Neil Theobald, president of Temple University, has pledged to review the decision not to renew the contract of Anthony Monteiro, a non-tenure track faculty member in African-American studies, The Philadelphia Daily News reported. Theobald made the pledge at a protest by 100 people, who said that the non-renewal reflected larger problems with Temple's relations with those who live in the area. Monteiro has taught at Temple for 10 years, on a year-to-year basis.

 

March 12, 2014

Betabrand, an online clothing store, has an unusual approach for models for its spring collection for women. All of the women in the ads have Ph.D.s or are doctoral candidates. Shoppers looking at the Del Ray Perfect Dress will find it modeled by a Ph.D. candidate in nuclear engineering at the University of California at Berkeley, and those interested in the Gray Confetti Popover Shirt will find it modeled by a woman who earned her Ph.D. in cognitive psychology at Stanford University. (The models are identified only with first names and their degrees.) Betabrand's founder, Chris Lindland gave a statement to Adweek about the new strategy: "When you look beyond the ranks of the professionally beautiful, photography becomes a lot more fun.

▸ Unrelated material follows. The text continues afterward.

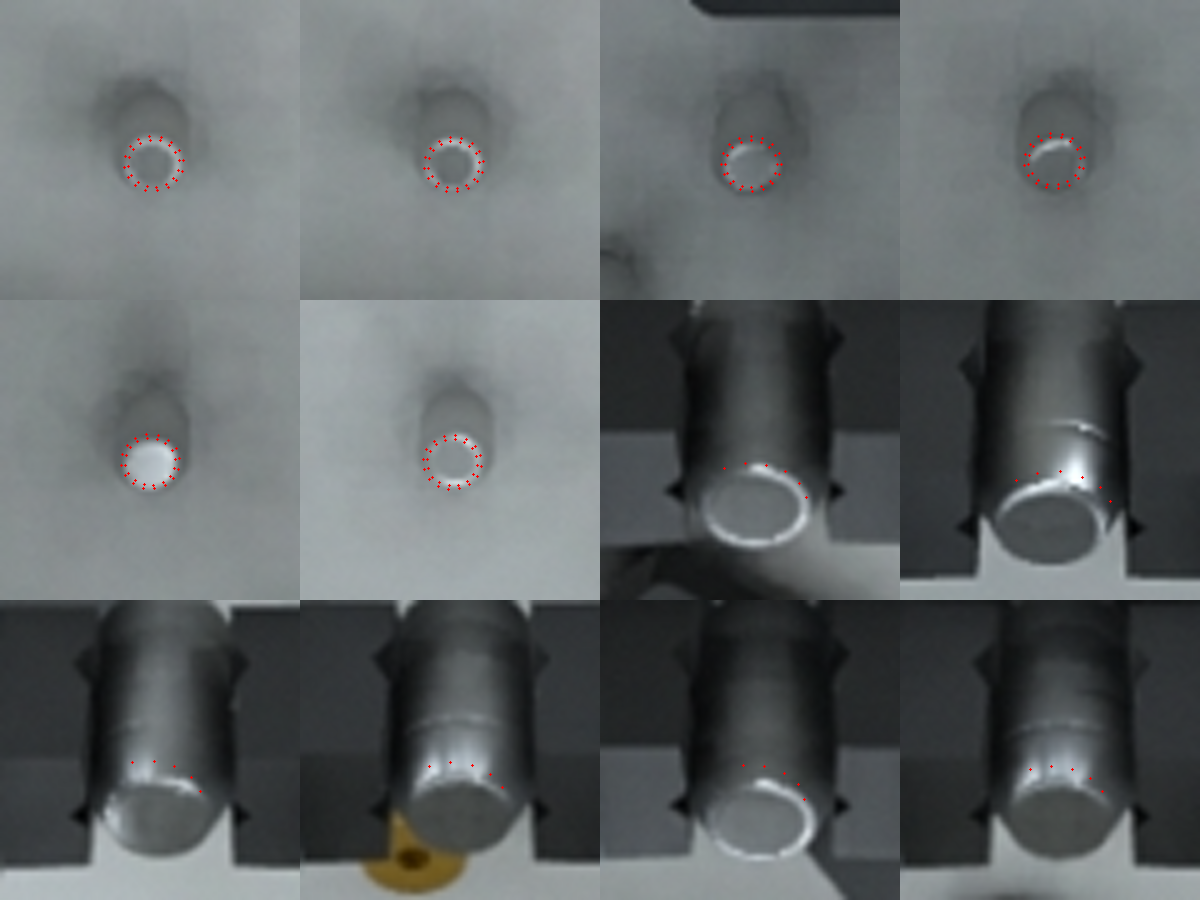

Our designers cooked up a collection of smart fashions for spring, so why not display them on the bodies of women with really big brains?"

March 12, 2014

Indiana officials are considering whether the state's March 10 deadline for applications for state student aid is too early, and discourages applications from those who may most need assistance, The Indianapolis Star reported. The deadline is earlier than those of most states and the deadline for seeking federal aid. Officials believe that up to half of the state residents who meet eligibility requirements don't apply. Many say that nontraditional students don't figure out their college plans until later in the year, and so are missing the chance at getting state aid. A flip side of this issue, however, is that if more students apply, and the state doesn't provide more aid, the size of grants could shrink.